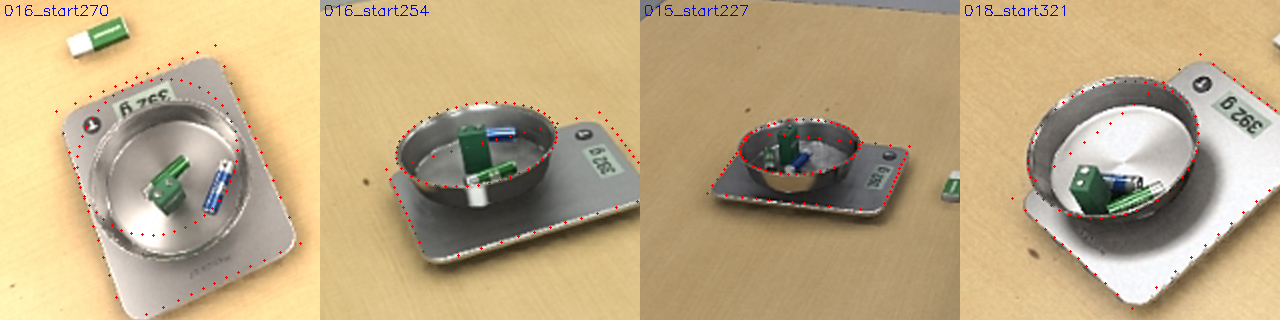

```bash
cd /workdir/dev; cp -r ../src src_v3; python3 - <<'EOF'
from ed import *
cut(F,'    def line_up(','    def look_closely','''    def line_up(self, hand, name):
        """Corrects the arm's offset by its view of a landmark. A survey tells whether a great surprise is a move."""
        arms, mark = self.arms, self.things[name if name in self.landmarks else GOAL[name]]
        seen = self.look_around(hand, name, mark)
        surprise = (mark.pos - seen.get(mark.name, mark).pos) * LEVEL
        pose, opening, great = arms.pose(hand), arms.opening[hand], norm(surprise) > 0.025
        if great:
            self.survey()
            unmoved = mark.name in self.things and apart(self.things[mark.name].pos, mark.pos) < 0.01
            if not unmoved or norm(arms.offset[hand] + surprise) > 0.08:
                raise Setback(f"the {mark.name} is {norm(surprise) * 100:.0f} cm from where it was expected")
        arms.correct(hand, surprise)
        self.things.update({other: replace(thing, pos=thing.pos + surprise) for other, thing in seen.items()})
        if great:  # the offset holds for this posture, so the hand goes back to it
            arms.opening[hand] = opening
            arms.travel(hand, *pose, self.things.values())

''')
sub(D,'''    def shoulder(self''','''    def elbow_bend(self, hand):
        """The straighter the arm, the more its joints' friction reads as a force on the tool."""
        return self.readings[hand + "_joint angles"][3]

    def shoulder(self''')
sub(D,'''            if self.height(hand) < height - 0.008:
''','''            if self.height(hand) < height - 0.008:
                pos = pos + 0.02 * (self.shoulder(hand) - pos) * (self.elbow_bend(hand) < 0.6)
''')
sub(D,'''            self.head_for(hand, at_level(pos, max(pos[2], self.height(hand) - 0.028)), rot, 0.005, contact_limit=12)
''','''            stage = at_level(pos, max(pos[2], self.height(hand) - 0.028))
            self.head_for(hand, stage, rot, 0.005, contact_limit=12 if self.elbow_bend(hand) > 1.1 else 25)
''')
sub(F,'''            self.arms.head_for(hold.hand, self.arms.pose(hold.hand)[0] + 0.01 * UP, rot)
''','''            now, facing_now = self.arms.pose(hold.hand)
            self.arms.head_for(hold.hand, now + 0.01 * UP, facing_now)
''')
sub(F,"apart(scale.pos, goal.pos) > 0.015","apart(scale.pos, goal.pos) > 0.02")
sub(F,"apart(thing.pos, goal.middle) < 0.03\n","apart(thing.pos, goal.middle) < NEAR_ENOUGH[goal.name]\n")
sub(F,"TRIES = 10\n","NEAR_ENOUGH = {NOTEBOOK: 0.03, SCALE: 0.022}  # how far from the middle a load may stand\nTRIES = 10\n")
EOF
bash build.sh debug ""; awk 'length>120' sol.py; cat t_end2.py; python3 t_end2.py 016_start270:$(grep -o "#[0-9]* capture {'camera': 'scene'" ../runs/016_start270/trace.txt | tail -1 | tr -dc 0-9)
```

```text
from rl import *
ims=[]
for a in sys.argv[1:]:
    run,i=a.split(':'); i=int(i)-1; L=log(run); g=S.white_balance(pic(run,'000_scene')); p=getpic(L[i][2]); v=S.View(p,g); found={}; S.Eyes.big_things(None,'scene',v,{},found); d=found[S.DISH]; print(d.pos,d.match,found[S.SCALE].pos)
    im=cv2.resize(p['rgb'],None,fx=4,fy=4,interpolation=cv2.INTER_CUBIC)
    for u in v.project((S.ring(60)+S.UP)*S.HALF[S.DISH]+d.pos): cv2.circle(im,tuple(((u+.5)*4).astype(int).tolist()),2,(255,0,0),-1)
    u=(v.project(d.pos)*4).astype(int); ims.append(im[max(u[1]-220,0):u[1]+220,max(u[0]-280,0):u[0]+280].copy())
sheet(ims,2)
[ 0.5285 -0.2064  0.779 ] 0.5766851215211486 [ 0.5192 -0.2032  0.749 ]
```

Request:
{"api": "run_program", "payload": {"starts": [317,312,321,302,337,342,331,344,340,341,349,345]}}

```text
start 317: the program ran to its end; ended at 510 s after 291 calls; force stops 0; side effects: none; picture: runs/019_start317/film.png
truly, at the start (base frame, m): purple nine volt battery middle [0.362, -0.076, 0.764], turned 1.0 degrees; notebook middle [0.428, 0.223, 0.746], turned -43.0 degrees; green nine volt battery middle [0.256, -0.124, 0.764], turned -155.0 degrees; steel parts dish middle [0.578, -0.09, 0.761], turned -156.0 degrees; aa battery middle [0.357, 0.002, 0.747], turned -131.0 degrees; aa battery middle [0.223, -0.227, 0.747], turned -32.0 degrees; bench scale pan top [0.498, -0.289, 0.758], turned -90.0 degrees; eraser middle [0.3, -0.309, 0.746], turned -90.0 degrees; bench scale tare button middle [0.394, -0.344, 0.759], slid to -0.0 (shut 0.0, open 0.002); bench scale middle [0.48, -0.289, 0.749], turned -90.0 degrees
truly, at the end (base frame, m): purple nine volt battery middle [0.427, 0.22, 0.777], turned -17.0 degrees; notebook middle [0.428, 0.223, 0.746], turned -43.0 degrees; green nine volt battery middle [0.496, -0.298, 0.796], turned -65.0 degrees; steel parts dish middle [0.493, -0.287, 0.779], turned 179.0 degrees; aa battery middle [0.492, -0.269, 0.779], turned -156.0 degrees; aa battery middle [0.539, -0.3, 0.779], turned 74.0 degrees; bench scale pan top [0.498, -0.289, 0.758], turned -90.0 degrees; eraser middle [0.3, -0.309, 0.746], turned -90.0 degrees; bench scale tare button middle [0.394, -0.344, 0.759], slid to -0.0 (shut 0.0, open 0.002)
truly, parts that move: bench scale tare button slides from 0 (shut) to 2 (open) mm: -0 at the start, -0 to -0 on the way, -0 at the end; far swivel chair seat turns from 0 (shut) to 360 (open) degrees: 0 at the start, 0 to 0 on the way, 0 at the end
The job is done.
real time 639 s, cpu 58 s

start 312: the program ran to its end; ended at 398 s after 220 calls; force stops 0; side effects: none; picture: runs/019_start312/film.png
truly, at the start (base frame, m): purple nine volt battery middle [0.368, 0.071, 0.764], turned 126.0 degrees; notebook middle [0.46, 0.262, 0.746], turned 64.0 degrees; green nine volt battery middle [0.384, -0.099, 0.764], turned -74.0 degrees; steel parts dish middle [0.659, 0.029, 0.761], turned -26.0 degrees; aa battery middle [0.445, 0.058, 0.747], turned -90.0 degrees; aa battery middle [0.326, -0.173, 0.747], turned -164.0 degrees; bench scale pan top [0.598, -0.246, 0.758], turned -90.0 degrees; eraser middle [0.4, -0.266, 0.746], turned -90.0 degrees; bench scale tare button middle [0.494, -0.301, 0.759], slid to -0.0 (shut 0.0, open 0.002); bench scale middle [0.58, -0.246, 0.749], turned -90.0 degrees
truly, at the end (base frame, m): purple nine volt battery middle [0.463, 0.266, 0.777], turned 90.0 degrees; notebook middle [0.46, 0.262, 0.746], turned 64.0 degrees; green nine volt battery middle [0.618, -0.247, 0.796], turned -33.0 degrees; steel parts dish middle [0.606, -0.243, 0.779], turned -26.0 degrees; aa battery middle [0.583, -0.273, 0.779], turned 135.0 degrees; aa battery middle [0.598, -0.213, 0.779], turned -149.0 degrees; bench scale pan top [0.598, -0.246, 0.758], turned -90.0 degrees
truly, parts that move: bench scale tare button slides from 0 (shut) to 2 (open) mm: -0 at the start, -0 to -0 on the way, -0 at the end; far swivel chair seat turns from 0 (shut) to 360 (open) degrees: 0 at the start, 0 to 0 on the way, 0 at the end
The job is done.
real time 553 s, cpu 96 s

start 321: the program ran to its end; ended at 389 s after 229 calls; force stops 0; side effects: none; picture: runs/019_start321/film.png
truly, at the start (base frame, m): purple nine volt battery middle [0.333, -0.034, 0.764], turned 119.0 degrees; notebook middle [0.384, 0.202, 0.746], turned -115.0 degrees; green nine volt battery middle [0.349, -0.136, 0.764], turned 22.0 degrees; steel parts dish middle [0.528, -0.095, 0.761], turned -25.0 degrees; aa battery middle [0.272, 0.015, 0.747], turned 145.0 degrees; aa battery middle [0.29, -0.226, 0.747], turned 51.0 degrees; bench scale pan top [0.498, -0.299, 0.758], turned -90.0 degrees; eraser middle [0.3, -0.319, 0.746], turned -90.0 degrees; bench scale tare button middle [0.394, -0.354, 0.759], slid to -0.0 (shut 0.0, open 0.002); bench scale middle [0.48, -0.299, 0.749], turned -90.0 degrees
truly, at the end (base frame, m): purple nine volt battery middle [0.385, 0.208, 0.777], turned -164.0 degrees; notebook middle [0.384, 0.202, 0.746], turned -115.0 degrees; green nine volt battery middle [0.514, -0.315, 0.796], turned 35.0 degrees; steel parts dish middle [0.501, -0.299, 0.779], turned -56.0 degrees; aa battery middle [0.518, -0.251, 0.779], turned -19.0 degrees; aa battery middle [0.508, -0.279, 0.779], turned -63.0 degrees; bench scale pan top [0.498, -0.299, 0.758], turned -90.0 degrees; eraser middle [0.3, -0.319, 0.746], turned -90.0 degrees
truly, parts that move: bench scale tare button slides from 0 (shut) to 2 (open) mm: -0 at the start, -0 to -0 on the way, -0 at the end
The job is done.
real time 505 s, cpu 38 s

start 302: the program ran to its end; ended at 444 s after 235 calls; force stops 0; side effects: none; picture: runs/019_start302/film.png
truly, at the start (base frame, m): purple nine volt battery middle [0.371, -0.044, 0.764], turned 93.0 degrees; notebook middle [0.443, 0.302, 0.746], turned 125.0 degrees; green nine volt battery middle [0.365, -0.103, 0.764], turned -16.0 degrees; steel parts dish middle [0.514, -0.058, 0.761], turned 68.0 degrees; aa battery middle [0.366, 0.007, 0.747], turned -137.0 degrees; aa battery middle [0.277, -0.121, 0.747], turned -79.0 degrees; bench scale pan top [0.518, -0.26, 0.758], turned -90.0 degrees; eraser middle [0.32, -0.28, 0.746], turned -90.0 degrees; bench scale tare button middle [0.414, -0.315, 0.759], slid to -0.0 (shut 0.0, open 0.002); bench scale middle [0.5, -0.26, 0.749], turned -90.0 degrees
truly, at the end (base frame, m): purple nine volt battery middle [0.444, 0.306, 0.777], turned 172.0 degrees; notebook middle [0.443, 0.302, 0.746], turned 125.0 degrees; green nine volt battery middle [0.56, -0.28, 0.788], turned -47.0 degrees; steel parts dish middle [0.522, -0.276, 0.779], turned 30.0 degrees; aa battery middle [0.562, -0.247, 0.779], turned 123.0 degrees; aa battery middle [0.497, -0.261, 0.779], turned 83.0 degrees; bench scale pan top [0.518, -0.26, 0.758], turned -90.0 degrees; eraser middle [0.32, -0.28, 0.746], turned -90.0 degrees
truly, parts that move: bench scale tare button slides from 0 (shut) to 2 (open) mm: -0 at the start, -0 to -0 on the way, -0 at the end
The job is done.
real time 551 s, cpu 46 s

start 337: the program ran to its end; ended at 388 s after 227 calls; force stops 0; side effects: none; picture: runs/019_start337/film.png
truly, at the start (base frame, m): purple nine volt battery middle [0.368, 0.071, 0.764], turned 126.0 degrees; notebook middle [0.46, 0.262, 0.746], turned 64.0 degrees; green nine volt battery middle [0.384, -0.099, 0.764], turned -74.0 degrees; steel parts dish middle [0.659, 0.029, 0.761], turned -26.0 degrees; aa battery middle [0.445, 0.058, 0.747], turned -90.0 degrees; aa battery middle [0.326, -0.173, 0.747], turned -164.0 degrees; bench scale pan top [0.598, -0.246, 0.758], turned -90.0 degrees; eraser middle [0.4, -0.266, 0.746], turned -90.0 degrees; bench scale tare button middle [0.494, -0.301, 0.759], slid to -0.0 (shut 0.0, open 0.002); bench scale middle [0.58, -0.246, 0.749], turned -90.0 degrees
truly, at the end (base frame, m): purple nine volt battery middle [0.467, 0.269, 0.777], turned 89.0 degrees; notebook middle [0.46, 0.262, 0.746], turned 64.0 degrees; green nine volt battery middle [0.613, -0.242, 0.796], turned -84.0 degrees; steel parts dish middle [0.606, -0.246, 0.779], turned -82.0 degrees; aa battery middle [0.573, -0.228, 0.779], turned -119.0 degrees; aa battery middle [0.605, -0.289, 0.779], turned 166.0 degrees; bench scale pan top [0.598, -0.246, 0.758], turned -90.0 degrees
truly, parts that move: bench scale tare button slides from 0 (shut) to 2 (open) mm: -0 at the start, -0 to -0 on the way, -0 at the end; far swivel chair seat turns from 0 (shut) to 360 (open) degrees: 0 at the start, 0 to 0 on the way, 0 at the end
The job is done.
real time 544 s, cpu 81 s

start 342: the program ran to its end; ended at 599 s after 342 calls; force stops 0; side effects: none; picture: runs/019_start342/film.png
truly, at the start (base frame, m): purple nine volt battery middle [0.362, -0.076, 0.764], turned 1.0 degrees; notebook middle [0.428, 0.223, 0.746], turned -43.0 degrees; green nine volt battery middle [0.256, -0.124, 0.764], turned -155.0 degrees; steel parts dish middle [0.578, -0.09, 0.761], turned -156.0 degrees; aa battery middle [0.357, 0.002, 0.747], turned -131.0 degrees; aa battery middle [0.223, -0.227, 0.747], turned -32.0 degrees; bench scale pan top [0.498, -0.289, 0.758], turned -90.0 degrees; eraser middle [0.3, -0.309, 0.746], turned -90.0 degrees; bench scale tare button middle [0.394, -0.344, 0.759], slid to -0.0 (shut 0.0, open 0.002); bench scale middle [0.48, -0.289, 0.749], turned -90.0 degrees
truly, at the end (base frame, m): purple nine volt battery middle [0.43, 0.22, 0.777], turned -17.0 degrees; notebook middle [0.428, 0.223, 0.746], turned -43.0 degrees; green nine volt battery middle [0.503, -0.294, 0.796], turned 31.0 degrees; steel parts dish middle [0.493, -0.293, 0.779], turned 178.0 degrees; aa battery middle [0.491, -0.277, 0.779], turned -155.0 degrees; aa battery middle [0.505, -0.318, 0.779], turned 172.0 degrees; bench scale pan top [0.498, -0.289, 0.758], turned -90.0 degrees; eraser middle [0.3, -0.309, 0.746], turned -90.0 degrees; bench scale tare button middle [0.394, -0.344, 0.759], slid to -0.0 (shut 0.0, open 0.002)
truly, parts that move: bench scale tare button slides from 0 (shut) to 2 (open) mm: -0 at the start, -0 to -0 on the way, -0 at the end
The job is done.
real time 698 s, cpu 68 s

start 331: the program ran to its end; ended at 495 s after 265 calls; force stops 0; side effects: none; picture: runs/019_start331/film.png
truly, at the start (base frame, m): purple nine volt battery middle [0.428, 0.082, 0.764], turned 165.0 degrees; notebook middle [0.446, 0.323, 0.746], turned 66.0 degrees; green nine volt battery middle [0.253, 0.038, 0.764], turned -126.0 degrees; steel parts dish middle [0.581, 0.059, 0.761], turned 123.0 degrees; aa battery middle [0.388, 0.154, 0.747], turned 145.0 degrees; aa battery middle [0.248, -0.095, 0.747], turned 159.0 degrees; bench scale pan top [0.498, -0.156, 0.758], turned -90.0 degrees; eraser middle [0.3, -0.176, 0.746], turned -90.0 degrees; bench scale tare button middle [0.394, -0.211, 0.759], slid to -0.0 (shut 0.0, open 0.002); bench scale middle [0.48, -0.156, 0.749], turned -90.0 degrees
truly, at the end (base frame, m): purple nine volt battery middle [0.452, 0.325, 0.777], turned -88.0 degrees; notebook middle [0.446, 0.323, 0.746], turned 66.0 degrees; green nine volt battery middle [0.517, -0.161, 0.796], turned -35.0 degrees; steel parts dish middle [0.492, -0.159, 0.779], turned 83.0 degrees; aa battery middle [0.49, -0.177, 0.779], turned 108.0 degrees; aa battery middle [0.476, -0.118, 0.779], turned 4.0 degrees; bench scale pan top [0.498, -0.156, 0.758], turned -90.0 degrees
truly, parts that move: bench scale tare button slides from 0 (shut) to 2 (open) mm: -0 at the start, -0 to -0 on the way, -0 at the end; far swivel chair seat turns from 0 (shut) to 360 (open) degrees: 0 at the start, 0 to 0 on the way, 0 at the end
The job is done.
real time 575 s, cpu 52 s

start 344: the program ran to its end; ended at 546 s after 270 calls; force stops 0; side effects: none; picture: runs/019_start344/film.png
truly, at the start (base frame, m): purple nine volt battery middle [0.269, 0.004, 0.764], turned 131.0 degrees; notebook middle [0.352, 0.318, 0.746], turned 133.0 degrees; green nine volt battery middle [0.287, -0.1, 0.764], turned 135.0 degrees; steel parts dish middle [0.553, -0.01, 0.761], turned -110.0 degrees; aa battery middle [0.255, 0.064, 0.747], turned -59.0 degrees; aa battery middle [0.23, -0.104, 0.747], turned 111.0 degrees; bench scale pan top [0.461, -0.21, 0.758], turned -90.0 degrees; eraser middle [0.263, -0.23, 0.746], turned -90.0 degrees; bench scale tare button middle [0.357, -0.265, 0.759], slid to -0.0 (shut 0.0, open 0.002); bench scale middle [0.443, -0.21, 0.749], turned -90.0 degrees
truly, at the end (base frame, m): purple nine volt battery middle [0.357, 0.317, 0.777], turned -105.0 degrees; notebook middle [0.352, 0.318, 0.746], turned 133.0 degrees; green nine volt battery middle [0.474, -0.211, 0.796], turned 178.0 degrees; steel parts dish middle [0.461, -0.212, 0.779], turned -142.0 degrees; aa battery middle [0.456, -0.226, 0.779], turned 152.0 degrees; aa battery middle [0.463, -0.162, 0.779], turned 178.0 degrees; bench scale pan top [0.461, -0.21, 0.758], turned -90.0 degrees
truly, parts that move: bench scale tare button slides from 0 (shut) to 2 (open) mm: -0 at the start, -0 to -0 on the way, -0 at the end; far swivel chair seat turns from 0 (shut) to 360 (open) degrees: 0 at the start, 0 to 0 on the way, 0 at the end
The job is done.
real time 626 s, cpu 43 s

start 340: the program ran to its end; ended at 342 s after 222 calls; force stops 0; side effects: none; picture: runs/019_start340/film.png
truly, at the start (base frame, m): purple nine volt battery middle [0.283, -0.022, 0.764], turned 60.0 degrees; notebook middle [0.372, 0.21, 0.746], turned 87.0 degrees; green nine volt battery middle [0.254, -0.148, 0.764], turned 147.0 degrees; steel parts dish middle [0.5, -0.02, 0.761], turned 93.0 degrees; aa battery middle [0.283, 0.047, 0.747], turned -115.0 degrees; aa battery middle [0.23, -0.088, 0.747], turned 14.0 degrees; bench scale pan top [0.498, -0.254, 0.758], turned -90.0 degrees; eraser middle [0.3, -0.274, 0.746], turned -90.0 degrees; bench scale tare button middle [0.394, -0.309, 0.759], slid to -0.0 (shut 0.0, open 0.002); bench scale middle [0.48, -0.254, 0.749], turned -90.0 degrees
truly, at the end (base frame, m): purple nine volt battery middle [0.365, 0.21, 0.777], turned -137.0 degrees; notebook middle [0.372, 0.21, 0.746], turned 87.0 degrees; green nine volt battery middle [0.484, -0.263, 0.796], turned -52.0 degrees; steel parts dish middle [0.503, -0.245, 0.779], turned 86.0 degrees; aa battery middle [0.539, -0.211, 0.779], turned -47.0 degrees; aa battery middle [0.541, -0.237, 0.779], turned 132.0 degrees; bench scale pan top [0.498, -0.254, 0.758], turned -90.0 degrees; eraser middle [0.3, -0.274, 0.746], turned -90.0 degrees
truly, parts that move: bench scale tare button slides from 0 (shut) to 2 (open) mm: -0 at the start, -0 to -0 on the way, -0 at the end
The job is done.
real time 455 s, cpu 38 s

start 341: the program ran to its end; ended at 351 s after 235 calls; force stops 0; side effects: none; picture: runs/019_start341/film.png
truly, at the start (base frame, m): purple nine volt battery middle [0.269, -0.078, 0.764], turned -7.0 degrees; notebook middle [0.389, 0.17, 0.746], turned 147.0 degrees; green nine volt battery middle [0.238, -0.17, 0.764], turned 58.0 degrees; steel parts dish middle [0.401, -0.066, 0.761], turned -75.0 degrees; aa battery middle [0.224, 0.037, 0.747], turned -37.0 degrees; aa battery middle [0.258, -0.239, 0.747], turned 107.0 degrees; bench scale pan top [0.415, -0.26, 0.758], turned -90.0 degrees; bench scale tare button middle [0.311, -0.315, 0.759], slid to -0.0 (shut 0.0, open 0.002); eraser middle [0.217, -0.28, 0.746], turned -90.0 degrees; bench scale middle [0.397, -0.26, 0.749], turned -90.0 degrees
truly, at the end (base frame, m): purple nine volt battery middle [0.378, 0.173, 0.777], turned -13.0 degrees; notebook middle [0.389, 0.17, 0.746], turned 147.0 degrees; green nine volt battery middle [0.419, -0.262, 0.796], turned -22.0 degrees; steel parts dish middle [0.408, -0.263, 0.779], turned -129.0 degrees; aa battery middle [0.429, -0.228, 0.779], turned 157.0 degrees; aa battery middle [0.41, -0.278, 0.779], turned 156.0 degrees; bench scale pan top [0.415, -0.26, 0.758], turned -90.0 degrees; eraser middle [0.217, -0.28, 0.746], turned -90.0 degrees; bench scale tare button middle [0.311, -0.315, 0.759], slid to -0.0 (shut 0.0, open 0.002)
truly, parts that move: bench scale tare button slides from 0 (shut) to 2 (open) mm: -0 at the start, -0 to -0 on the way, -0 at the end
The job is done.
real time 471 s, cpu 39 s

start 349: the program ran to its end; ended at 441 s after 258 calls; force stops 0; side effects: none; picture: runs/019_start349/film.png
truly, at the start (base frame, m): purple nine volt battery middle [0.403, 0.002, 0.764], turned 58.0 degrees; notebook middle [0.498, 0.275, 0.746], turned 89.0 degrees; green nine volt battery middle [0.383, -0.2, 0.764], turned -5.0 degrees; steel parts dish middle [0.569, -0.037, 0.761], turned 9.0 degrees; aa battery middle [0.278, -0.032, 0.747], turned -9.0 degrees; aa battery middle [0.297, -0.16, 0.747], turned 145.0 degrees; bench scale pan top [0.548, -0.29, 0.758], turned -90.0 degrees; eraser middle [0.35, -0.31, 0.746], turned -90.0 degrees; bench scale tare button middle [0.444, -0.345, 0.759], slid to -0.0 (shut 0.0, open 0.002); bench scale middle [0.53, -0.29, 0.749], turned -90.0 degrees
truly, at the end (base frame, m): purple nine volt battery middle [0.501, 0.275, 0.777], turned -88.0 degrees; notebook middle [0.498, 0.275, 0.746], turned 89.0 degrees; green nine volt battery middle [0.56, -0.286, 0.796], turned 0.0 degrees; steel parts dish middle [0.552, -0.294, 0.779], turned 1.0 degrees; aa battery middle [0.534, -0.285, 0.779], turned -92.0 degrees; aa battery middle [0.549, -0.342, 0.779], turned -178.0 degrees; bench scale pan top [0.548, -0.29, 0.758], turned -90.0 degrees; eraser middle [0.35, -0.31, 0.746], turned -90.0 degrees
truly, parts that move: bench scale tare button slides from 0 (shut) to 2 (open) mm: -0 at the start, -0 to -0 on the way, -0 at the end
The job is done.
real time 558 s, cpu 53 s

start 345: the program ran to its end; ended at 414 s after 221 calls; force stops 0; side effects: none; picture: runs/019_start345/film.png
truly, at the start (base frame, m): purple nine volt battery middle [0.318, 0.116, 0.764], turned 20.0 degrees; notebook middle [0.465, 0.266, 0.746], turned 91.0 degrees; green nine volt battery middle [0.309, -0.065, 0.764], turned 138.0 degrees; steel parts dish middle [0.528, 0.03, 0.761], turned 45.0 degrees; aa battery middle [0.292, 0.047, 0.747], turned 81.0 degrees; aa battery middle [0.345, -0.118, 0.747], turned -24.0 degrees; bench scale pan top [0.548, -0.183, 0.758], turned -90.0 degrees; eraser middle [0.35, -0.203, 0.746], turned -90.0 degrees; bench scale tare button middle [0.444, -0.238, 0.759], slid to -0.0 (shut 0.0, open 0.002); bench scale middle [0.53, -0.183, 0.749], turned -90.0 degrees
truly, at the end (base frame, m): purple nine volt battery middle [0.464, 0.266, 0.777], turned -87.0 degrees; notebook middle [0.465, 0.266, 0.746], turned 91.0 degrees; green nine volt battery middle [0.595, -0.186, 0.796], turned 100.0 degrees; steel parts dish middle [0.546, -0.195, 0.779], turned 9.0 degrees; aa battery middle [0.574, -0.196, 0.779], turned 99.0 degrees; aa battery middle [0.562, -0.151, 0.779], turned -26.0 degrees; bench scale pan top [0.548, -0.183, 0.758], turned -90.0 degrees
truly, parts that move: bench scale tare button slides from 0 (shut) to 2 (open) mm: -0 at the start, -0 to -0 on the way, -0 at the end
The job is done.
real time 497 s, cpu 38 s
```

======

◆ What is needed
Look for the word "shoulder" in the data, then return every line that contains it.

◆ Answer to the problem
sub(D,'''    def shoulder(self''','''    def elbow_bend(self, hand):
    def shoulder(self''')
                pos = pos + 0.02 * (self.shoulder(hand) - pos) * (self.elbow_bend(hand) < 0.6)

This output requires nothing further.